Half (of my) life (in York)

The recent onset of autumn reminded me that I’ve called York my home for 18 years. Those with exceptionally high IQs might be able to work out that I therefore arrived in the year 2000, and that I was a fresh-faced 18 year old, ready to suckle on the teat that was university knowledge. What a lovely image to begin with.

Despite making this city my home for nigh on two decades, doing so wasn’t a part of my original plan. In fact, when interviewing for my first post-uni job, and when asked what my long-term plans were (at which point a hopeful interviewee might describe a desire to get that job and work hard at that job wherever that job might be located) I thoughtlessly blurted that I was planning on “giving it a couple of months, then buggering off to live in Bath, ‘cos it looked nice on an episode of Time Team”.  Needless to say, I wasn’t offered the job.

I did, however, get the job anyway, as a result of what I used to refer to as ‘Howard Magic’, which I now recognise as a short-lived combination of luck and pestering people so thoroughly that they say yes just to get me to shut up. It’s how I actually got my place at university. And later, my wife.

No Bath

In the end I didn’t move to Bath, and Bath remains a city I have regrettably yet to visit. My obsession with alternate timelines comes into play whenever someone mentions the place, and I imagine what the version of Howard who did move to Bath is doing now. I can’t be sure, but I bet he’s married to Natalie Portman and the two of them are living happily in LA, childless and loaded.

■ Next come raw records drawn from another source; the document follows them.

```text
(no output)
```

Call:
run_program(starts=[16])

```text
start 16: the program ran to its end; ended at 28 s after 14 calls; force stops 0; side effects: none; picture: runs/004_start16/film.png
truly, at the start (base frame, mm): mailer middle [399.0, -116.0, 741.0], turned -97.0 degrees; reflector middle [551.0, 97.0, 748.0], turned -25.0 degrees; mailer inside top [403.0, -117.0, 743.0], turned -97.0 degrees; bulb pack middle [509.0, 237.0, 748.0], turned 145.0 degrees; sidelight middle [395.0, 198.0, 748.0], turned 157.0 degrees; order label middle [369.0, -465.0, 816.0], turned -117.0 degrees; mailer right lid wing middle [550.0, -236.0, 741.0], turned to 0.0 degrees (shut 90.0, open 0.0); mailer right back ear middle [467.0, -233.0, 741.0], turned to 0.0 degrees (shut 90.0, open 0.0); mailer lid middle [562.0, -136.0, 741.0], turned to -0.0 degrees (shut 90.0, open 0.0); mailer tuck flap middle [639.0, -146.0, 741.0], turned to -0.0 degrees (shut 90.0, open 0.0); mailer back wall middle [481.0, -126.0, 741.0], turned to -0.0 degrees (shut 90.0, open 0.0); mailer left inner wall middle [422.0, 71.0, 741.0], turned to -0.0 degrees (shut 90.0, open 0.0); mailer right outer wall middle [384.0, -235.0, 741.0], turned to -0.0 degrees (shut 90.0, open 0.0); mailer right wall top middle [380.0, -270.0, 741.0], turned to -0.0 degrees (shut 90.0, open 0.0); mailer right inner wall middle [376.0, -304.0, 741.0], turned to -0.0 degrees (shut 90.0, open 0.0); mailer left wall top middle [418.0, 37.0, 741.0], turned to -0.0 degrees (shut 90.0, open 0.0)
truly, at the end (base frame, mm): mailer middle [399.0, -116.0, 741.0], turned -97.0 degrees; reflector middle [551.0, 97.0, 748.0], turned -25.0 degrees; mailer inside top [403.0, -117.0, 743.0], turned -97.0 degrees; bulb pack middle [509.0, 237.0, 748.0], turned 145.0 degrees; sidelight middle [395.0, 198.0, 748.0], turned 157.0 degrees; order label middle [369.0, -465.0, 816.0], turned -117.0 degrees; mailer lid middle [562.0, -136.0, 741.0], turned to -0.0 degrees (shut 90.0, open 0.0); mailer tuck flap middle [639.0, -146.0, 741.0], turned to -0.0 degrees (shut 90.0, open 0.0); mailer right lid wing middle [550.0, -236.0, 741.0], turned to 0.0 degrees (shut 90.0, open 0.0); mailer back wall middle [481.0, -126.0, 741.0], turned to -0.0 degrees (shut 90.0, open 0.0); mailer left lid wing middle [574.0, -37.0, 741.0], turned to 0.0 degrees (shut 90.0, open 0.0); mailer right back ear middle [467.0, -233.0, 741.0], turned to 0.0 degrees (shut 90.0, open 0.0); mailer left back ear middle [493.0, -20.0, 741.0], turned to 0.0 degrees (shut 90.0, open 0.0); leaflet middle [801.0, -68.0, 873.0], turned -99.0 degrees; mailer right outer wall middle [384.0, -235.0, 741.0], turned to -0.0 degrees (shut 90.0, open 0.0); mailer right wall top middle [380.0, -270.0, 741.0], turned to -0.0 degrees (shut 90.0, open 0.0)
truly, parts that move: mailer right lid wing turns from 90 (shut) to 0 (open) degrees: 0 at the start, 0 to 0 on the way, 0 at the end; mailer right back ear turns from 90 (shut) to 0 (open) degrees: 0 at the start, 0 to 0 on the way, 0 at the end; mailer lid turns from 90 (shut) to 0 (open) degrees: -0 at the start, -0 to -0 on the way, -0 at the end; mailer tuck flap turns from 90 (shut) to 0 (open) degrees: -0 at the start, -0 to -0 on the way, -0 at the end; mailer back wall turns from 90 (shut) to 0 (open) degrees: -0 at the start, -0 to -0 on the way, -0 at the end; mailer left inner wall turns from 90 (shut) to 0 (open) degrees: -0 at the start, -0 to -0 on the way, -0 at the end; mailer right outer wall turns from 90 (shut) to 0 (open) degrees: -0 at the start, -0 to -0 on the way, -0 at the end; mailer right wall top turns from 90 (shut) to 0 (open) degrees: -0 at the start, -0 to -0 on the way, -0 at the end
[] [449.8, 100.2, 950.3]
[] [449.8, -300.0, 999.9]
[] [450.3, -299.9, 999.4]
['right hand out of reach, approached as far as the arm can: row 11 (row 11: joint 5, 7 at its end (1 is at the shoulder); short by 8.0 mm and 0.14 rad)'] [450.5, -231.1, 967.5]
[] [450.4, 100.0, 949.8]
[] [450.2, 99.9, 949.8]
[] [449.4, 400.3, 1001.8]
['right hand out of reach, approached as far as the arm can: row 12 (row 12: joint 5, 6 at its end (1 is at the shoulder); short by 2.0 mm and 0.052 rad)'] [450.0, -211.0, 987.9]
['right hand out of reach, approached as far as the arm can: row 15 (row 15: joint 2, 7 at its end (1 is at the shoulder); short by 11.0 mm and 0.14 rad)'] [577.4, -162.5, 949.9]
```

Unlike the vast majority of my course mates who moved to London to pursue careers in the media – y’know having just completed a media degree, and that – this version of Howard remained in York and pursued careers that I don’t even bother mentioning on my CV these days. A hop, skip, and a jump along the timeline to now, and here I am, a father of four, and very much a ‘York Person’. I scoff at cities that don’t have fully pedestrianised centres, balk at other cathedrals, and titter when people who live closer to London than I reveal that it actually takes them longer to get there on the train. Arf.

D(onny)NAHoward Mosley-Chalk - Doncaster

However, as great an impact that York has had on my behaviour and opinions, I must shamelessly admit to still possessing Doncaster DNA. New readers to the column might not realise, but I am, in fact, from Doncaster. You probably know someone from Doncaster. Whenever I mention that I was born and raised in “sunny Donny”, people inevitably comment that their housemate, or their ex, or their dog walker is from Doncaster. We get about. Because nobody wants to stay in Doncaster.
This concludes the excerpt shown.